4.        S’agissant de la clarté des obligations imposées aux transporteurs aériens par le règlement no 261/2004, établissant des règles communes en matière d’indemnisation et d’assistance des passagers en cas de refus d’embarquement et d’annulation ou de retard important d’un vol, le principe de sécurité juridique exige que les justiciables puissent connaître sans ambiguïté leurs droits et leurs obligations et prendre leurs dispositions en conséquence. Or, eu égard au principe d’égalité de traitement, les transporteurs aériens ne peuvent pas prétendre que l’obligation d’indemniser les passagers que leur impose le règlement no 261/2004 en cas de retard, méconnaîtrait ce dernier principe. En effet, les passagers dont les vols ont été retardés et les transporteurs aériens peuvent savoir, sans ambiguïté, à partir de quel moment, respectivement, les premiers peuvent prétendre au versement d’une indemnisation et les seconds sont tenus de verser cette indemnisation, l’instauration d’une limite de temps claire permettant également d’éviter que les tribunaux nationaux n’apprécient de manière différente la notion de retard important, ce qui entraînerait, le cas échéant, une insécurité juridique.

En outre, l’obligation de réparation du préjudice causé aux passagers d’un vol retardé ne viole pas le principe de proportionnalité. L’importance que revêt l’objectif de protection des consommateurs, y compris les passagers aériens, est susceptible de justifier des conséquences économiques négatives, même considérables, pour certains opérateurs économiques. De plus, étant donné le caractère irréversible, objectif et aisément quantifiable de la perte de temps subie, la mesure consistant à accorder à tous les passagers concernés par ce désagrément une indemnisation pécuniaire immédiate et forfaitaire s’avère particulièrement adaptée. En outre, l’obligation d’indemnisation concerne uniquement les retards importants et le montant de l’indemnisation peut être réduit de moitié lorsque le retard est inférieur à quatre heures. Enfin, elle n’est pas due si le transporteur aérien est en mesure de prouver que l’annulation ou le retard étaient dus à des circonstances extraordinaires, qui échappent à la maîtrise effective dudit transporteur. En outre, celui-ci peut demander réparation à toute personne ayant causé le retard, y compris des tiers.
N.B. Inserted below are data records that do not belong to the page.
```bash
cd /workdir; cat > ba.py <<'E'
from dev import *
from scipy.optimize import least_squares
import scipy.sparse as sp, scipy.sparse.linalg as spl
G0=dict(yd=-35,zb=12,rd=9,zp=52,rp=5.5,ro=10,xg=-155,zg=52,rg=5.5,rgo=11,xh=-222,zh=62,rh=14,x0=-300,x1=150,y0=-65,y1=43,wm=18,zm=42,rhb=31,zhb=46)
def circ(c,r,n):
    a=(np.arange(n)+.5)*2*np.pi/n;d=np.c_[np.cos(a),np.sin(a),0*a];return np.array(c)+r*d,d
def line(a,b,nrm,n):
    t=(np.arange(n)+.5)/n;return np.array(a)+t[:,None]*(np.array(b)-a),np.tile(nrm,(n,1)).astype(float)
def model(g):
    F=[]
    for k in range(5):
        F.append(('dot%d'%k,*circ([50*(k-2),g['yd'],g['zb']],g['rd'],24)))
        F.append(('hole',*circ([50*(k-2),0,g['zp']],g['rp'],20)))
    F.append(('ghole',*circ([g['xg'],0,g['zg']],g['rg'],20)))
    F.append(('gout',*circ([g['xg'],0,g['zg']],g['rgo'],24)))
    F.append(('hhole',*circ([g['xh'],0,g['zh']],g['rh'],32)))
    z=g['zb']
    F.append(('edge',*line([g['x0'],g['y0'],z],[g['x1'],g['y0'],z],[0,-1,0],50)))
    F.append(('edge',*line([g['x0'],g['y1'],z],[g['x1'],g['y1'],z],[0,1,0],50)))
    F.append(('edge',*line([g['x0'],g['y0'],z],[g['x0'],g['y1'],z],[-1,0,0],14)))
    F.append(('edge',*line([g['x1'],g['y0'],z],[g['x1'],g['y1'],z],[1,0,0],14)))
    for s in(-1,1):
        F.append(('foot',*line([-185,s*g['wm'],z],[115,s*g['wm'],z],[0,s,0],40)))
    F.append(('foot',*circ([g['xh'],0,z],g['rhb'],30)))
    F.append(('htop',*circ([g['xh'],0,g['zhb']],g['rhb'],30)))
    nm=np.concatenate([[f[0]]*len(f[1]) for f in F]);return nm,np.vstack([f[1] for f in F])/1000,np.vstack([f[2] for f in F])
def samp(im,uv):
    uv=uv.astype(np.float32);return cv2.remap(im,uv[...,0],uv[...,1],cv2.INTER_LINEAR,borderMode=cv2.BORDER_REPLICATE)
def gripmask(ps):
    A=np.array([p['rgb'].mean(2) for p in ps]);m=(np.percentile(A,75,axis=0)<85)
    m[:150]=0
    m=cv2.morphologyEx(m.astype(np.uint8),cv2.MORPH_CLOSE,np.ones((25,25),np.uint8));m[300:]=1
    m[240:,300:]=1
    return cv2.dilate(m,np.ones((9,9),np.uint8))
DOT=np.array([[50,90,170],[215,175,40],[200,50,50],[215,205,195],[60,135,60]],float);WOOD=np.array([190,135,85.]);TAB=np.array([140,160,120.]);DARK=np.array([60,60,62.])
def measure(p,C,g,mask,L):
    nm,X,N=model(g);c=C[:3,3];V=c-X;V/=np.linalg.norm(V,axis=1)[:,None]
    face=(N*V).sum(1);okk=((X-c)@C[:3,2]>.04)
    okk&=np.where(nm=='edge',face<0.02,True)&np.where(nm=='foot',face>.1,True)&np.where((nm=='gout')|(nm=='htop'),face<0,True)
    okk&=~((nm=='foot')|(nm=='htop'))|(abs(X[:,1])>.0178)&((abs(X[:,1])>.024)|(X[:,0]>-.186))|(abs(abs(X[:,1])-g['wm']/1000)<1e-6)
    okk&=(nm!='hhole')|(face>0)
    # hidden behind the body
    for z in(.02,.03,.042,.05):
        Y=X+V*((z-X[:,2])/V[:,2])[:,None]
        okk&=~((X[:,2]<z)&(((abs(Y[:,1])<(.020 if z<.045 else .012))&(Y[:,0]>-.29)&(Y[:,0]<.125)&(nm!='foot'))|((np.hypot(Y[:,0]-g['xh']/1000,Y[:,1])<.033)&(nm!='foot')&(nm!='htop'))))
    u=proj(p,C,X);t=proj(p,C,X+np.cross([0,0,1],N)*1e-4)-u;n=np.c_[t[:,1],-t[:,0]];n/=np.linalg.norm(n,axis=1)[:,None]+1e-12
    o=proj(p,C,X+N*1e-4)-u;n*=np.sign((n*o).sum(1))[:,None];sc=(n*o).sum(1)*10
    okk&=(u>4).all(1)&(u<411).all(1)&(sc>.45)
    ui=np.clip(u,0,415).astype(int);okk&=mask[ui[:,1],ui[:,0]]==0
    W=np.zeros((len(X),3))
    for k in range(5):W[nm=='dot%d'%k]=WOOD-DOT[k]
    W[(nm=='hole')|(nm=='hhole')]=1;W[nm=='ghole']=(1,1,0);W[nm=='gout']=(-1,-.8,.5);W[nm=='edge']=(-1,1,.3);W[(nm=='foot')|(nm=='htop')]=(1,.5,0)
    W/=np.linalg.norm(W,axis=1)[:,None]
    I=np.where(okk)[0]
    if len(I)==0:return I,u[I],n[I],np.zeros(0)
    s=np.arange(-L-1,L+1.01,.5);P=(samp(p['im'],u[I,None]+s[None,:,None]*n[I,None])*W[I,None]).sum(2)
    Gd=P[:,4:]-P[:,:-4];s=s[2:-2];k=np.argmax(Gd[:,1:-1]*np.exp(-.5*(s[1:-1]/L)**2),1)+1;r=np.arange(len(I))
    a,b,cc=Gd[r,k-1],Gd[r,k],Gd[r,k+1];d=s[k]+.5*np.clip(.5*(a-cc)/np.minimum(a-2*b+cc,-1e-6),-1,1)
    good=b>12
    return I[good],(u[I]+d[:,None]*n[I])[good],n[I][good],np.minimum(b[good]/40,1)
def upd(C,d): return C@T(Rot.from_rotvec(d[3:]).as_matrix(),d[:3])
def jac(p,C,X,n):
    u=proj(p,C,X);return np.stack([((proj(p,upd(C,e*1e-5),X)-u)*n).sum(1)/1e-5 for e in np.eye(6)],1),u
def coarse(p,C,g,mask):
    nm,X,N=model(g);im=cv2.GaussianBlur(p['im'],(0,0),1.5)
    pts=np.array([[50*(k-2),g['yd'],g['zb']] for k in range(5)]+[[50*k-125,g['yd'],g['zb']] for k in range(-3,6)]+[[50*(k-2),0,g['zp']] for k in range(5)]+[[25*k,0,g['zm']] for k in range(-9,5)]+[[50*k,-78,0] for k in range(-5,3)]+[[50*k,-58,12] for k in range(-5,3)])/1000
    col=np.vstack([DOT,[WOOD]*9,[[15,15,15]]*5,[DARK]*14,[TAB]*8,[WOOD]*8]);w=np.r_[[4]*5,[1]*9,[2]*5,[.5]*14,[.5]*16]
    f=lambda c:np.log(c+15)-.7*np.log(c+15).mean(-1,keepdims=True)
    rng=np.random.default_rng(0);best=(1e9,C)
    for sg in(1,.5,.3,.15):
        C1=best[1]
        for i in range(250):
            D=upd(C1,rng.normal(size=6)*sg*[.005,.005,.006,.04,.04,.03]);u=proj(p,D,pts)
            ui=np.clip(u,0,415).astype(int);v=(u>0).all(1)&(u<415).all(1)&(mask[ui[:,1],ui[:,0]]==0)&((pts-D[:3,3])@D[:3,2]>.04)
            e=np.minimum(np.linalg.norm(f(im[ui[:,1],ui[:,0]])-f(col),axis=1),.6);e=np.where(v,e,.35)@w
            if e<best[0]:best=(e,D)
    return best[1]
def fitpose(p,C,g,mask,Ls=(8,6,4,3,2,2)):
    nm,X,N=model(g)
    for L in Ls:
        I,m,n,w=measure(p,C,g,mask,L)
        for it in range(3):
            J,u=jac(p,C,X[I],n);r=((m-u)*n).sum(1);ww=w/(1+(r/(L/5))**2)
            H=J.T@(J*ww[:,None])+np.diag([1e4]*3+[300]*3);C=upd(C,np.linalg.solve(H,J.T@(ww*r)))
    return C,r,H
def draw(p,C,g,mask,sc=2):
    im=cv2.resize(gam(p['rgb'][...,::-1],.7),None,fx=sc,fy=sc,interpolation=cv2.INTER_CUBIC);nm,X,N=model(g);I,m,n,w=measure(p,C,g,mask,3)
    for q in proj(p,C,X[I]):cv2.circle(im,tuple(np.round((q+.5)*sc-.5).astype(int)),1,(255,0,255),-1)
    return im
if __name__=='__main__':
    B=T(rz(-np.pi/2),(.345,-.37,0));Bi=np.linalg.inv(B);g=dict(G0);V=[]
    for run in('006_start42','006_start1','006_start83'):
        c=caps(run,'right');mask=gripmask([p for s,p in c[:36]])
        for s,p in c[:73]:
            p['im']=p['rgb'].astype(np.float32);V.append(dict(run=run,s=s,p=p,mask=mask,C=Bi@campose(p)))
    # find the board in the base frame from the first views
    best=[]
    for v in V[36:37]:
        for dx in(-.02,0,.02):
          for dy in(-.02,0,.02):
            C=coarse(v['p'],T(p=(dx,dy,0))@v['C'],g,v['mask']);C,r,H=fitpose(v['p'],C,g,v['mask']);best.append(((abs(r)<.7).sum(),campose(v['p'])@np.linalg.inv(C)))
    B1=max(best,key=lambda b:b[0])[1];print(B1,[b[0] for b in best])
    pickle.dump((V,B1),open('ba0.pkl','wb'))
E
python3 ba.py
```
(cf. points 66-68, 75, 77-81)

5.        Ce n’est qu’à titre exceptionnel que la Cour de justice peut, par application d’un principe général de sécurité juridique inhérent à l’ordre juridique de l’Union, être amenée à limiter la possibilité pour tout intéressé d’invoquer une disposition qu’elle a interprétée en vue de mettre en cause des relations juridiques établies de bonne foi. Dans ce cadre, il incombe cependant à la Cour de déterminer un moment unique à partir duquel l’interprétation qu’elle a donnée d’une disposition du droit de l’Union prendra effet. À cet égard, une limitation dans le temps des effets d’une telle interprétation ne peut être admise que dans l’arrêt même qui statue sur l’interprétation sollicitée. Ce principe garantit l’égalité de traitement des États membres et des autres justiciables face à ce droit et remplit par là même les exigences découlant du principe de sécurité juridique. Lorsque l’interprétation donnée par la Cour correspond à celle donnée dans un précédent arrêt dans lequel une limitation des effets dans le temps n’a pas été décidée, il n’y a pas lieu de faire droit à une demande de limitation dans le temps dans le cadre de l’arrêt postérieur.